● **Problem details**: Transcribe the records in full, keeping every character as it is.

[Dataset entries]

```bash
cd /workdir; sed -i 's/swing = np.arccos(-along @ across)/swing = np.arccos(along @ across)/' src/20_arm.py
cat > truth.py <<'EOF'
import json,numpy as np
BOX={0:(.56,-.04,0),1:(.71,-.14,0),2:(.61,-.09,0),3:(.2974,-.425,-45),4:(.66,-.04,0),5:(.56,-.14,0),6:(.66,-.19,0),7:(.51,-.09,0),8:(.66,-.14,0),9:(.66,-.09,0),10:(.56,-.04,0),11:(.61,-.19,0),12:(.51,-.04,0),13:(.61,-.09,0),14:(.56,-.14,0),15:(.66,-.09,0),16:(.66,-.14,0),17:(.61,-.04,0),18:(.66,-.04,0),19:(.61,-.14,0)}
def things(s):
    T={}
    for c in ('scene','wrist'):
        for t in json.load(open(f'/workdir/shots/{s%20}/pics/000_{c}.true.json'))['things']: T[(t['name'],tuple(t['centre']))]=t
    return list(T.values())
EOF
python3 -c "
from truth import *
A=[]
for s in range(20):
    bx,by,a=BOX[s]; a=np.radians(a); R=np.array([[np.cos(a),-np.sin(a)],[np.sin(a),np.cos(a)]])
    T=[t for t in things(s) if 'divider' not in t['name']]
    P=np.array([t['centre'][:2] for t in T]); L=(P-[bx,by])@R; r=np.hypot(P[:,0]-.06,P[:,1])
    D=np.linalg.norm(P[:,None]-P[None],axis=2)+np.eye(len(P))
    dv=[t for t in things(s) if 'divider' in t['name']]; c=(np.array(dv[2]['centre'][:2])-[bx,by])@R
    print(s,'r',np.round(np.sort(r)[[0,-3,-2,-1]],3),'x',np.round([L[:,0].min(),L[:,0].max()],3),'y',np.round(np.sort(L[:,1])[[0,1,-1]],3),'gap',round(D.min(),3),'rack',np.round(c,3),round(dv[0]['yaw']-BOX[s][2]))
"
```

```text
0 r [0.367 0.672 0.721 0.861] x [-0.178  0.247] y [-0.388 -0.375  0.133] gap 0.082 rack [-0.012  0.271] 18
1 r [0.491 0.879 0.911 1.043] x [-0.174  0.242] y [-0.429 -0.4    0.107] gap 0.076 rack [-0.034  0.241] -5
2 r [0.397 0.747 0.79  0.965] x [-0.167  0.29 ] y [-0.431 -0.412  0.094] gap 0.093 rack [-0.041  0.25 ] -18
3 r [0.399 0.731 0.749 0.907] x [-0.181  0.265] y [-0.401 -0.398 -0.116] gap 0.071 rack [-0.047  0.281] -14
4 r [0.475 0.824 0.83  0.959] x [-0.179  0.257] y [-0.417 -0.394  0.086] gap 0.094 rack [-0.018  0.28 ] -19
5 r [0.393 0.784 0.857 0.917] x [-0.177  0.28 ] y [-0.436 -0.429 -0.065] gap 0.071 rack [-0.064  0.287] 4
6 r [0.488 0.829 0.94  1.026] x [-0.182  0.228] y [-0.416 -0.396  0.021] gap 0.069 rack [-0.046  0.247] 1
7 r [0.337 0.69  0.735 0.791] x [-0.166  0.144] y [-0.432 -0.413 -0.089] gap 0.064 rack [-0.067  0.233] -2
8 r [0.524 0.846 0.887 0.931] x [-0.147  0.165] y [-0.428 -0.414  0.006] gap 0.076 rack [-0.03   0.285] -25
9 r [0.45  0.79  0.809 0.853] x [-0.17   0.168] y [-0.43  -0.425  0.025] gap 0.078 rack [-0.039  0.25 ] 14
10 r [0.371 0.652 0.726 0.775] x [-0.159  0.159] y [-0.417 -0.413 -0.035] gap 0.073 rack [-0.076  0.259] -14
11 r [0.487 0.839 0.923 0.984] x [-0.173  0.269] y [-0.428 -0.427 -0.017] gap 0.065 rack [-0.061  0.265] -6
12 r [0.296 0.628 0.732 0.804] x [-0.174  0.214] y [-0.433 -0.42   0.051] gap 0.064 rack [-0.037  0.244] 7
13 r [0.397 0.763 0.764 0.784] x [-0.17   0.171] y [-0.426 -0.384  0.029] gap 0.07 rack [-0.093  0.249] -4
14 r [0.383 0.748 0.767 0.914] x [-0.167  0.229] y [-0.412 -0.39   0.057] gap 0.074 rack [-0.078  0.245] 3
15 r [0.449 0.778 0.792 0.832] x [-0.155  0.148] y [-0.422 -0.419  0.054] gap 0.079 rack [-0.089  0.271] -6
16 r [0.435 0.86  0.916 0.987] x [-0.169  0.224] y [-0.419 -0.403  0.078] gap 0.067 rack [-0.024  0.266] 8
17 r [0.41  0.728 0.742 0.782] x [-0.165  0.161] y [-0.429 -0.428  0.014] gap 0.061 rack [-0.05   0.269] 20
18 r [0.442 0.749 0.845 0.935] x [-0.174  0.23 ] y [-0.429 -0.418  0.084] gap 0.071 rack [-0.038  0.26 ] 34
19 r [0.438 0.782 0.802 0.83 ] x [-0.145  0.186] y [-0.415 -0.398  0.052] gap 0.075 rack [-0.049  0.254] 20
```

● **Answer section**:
```bash
cd /workdir; sed -i 's/swing = np.arccos(-along @ across)/swing = np.arccos(along @ across)/' src/20_arm.py
cat > truth.py <<'EOF'
import json,numpy as np
BOX={0:(.56,-.04,0),1:(.71,-.14,0),2:(.61,-.09,0),3:(.2974,-.425,-45),4:(.66,-.04,0),5:(.56,-.14,0),6:(.66,-.19,0),7:(.51,-.09,0),8:(.66,-.14,0),9:(.66,-.09,0),10:(.56,-.04,0),11:(.61,-.19,0),12:(.51,-.04,0),13:(.61,-.09,0),14:(.56,-.14,0),15:(.66,-.09,0),16:(.66,-.14,0),17:(.61,-.04,0),18:(.66,-.04,0),19:(.61,-.14,0)}
def things(s):
    T={}
    for c in ('scene','wrist'):
        for t in json.load(open(f'/workdir/shots/{s%20}/pics/000_{c}.true.json'))['things']: T[(t['name'],tuple(t['centre']))]=t
    return list(T.values())
EOF
python3 -c "
from truth import *
A=[]
for s in range(20):
    bx,by,a=BOX[s]; a=np.radians(a); R=np.array([[np.cos(a),-np.sin(a)],[np.sin(a),np.cos(a)]])
    T=[t for t in things(s) if 'divider' not in t['name']]
    P=np.array([t['centre'][:2] for t in T]); L=(P-[bx,by])@R; r=np.hypot(P[:,0]-.06,P[:,1])
    D=np.linalg.norm(P[:,None]-P[None],axis=2)+np.eye(len(P))
    dv=[t for t in things(s) if 'divider' in t['name']]; c=(np.array(dv[2]['centre'][:2])-[bx,by])@R
    print(s,'r',np.round(np.sort(r)[[0,-3,-2,-1]],3),'x',np.round([L[:,0].min(),L[:,0].max()],3),'y',np.round(np.sort(L[:,1])[[0,1,-1]],3),'gap',round(D.min(),3),'rack',np.round(c,3),round(dv[0]['yaw']-BOX[s][2]))
"
```

```text
0 r [0.367 0.672 0.721 0.861] x [-0.178  0.247] y [-0.388 -0.375  0.133] gap 0.082 rack [-0.012  0.271] 18
1 r [0.491 0.879 0.911 1.043] x [-0.174  0.242] y [-0.429 -0.4    0.107] gap 0.076 rack [-0.034  0.241] -5
2 r [0.397 0.747 0.79  0.965] x [-0.167  0.29 ] y [-0.431 -0.412  0.094] gap 0.093 rack [-0.041  0.25 ] -18
3 r [0.399 0.731 0.749 0.907] x [-0.181  0.265] y [-0.401 -0.398 -0.116] gap 0.071 rack [-0.047  0.281] -14
4 r [0.475 0.824 0.83  0.959] x [-0.179  0.257] y [-0.417 -0.394  0.086] gap 0.094 rack [-0.018  0.28 ] -19
5 r [0.393 0.784 0.857 0.917] x [-0.177  0.28 ] y [-0.436 -0.429 -0.065] gap 0.071 rack [-0.064  0.287] 4
6 r [0.488 0.829 0.94  1.026] x [-0.182  0.228] y [-0.416 -0.396  0.021] gap 0.069 rack [-0.046  0.247] 1
7 r [0.337 0.69  0.735 0.791] x [-0.166  0.144] y [-0.432 -0.413 -0.089] gap 0.064 rack [-0.067  0.233] -2
8 r [0.524 0.846 0.887 0.931] x [-0.147  0.165] y [-0.428 -0.414  0.006] gap 0.076 rack [-0.03   0.285] -25
9 r [0.45  0.79  0.809 0.853] x [-0.17   0.168] y [-0.43  -0.425  0.025] gap 0.078 rack [-0.039  0.25 ] 14
10 r [0.371 0.652 0.726 0.775] x [-0.159  0.159] y [-0.417 -0.413 -0.035] gap 0.073 rack [-0.076  0.259] -14
11 r [0.487 0.839 0.923 0.984] x [-0.173  0.269] y [-0.428 -0.427 -0.017] gap 0.065 rack [-0.061  0.265] -6
12 r [0.296 0.628 0.732 0.804] x [-0.174  0.214] y [-0.433 -0.42   0.051] gap 0.064 rack [-0.037  0.244] 7
13 r [0.397 0.763 0.764 0.784] x [-0.17   0.171] y [-0.426 -0.384  0.029] gap 0.07 rack [-0.093  0.249] -4
14 r [0.383 0.748 0.767 0.914] x [-0.167  0.229] y [-0.412 -0.39   0.057] gap 0.074 rack [-0.078  0.245] 3
15 r [0.449 0.778 0.792 0.832] x [-0.155  0.148] y [-0.422 -0.419  0.054] gap 0.079 rack [-0.089  0.271] -6
16 r [0.435 0.86  0.916 0.987] x [-0.169  0.224] y [-0.419 -0.403  0.078] gap 0.067 rack [-0.024  0.266] 8
17 r [0.41  0.728 0.742 0.782] x [-0.165  0.161] y [-0.429 -0.428  0.014] gap 0.061 rack [-0.05   0.269] 20
18 r [0.442 0.749 0.845 0.935] x [-0.174  0.23 ] y [-0.429 -0.418  0.084] gap 0.071 rack [-0.038  0.26 ] 34
19 r [0.438 0.782 0.802 0.83 ] x [-0.145  0.186] y [-0.415 -0.398  0.052] gap 0.075 rack [-0.049  0.254] 20
```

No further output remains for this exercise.